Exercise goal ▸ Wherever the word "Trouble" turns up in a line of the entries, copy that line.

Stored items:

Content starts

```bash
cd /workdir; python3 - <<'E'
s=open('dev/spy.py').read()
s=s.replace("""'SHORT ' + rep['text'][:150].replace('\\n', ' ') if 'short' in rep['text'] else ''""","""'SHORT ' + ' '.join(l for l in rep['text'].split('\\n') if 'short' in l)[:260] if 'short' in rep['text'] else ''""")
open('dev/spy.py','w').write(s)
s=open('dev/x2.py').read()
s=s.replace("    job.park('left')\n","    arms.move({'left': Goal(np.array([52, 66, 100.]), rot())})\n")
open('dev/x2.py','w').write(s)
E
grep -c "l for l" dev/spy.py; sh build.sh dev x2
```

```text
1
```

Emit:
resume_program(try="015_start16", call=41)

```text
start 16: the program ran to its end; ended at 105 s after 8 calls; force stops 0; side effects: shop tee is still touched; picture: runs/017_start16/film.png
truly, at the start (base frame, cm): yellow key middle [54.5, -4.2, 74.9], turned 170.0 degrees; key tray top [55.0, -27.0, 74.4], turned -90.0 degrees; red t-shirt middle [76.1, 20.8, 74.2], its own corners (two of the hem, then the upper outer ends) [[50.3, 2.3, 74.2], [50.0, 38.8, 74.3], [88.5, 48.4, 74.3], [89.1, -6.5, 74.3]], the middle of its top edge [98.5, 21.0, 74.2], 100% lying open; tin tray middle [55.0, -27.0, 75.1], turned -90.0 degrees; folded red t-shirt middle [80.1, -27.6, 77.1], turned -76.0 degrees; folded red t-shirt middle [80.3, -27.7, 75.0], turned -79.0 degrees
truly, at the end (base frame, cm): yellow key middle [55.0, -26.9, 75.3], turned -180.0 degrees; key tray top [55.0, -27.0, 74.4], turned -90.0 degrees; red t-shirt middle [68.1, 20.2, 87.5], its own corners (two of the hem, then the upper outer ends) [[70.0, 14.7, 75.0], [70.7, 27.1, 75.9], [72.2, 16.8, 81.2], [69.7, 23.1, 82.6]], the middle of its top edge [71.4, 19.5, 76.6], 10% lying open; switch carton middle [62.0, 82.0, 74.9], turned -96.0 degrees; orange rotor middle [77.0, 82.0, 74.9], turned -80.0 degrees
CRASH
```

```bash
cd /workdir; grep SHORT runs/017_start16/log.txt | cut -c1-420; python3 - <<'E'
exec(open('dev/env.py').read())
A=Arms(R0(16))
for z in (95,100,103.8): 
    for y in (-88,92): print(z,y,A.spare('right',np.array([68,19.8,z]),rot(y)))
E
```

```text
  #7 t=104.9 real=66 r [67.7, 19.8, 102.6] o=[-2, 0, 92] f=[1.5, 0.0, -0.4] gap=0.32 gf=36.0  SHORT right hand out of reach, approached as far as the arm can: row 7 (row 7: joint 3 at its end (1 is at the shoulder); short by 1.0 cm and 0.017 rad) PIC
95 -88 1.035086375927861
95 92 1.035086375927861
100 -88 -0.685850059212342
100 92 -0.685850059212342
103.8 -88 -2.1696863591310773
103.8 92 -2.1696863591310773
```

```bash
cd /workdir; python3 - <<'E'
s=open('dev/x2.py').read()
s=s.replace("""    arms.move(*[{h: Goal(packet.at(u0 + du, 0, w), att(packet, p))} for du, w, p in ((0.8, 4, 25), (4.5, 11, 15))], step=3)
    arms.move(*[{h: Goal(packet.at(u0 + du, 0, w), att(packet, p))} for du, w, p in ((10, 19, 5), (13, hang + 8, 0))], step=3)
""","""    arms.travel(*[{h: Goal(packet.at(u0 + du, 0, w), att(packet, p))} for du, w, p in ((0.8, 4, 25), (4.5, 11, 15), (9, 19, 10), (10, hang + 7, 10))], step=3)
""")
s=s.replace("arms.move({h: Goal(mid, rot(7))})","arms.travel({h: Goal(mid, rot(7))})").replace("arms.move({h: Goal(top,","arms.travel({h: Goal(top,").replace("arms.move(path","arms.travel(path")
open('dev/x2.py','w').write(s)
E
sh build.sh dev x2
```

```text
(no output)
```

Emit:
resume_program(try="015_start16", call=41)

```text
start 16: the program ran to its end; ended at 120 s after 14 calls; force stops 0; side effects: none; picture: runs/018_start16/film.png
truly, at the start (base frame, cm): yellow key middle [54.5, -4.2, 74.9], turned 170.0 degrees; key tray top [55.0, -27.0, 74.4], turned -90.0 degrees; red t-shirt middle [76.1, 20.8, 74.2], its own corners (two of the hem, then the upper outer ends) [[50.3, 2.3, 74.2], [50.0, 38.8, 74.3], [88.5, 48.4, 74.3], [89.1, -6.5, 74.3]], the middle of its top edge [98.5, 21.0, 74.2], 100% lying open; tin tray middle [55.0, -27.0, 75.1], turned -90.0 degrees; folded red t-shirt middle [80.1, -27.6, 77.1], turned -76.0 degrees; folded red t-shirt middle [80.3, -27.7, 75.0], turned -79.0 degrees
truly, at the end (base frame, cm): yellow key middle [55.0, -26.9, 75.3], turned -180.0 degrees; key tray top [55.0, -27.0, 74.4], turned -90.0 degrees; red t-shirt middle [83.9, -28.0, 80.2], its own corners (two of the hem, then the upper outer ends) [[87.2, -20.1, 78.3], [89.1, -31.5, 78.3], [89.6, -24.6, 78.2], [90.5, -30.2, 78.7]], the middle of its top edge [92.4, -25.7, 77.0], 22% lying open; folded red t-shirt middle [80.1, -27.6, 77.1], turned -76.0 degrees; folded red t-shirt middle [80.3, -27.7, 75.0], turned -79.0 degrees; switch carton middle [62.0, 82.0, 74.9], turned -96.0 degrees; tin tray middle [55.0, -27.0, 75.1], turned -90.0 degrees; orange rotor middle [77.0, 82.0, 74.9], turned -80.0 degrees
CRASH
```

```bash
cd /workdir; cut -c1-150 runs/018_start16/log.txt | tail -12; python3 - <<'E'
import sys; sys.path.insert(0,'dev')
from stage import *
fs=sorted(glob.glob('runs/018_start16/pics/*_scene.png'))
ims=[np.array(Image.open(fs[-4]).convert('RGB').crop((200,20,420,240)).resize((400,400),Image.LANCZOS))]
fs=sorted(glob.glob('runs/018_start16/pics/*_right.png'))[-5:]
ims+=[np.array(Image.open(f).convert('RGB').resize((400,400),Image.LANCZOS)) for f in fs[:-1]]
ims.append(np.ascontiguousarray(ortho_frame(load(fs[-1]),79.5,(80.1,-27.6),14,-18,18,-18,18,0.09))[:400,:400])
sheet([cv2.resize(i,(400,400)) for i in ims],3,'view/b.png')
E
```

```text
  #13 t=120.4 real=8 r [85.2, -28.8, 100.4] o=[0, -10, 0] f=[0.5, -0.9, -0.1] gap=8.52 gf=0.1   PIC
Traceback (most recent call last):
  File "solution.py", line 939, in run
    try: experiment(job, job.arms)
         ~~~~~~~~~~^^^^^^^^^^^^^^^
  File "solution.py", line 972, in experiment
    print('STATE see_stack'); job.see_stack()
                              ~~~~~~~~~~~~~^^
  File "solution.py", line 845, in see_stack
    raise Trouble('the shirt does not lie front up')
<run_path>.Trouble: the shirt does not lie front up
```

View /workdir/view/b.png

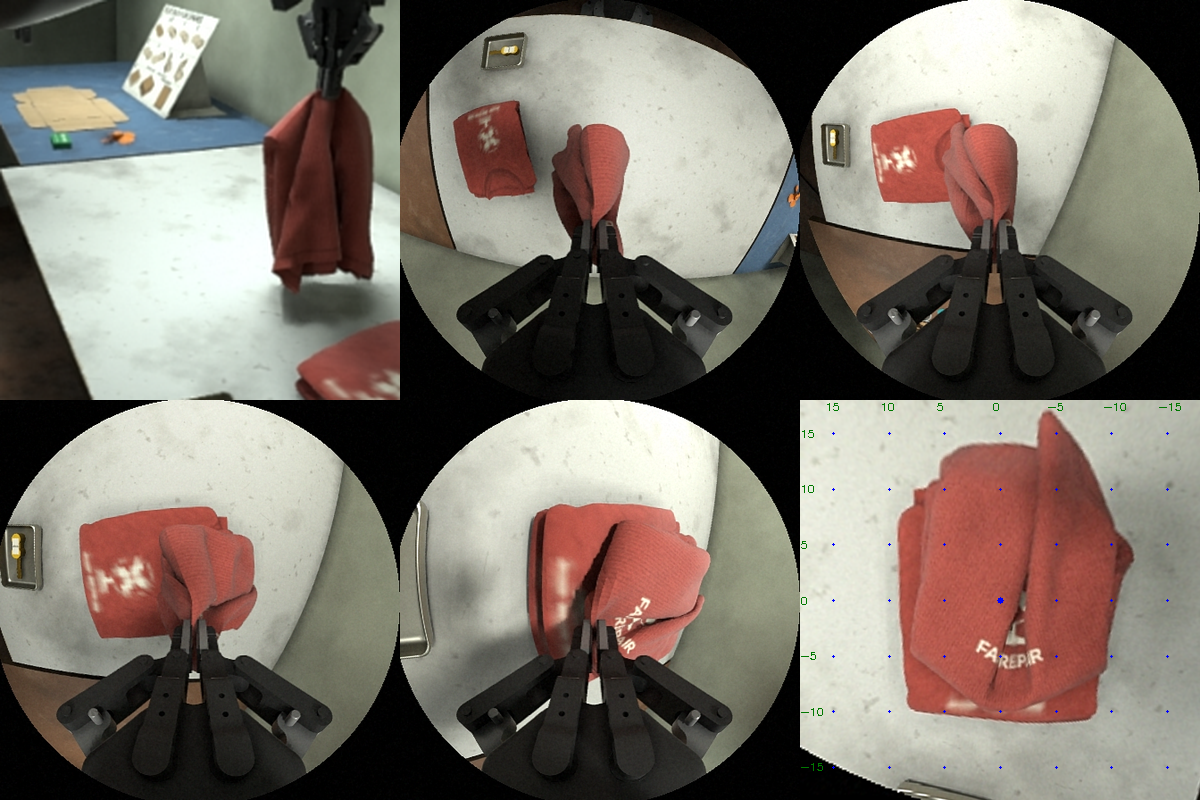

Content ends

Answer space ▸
    raise Trouble('the shirt does not lie front up')
<run_path>.Trouble: the shirt does not lie front up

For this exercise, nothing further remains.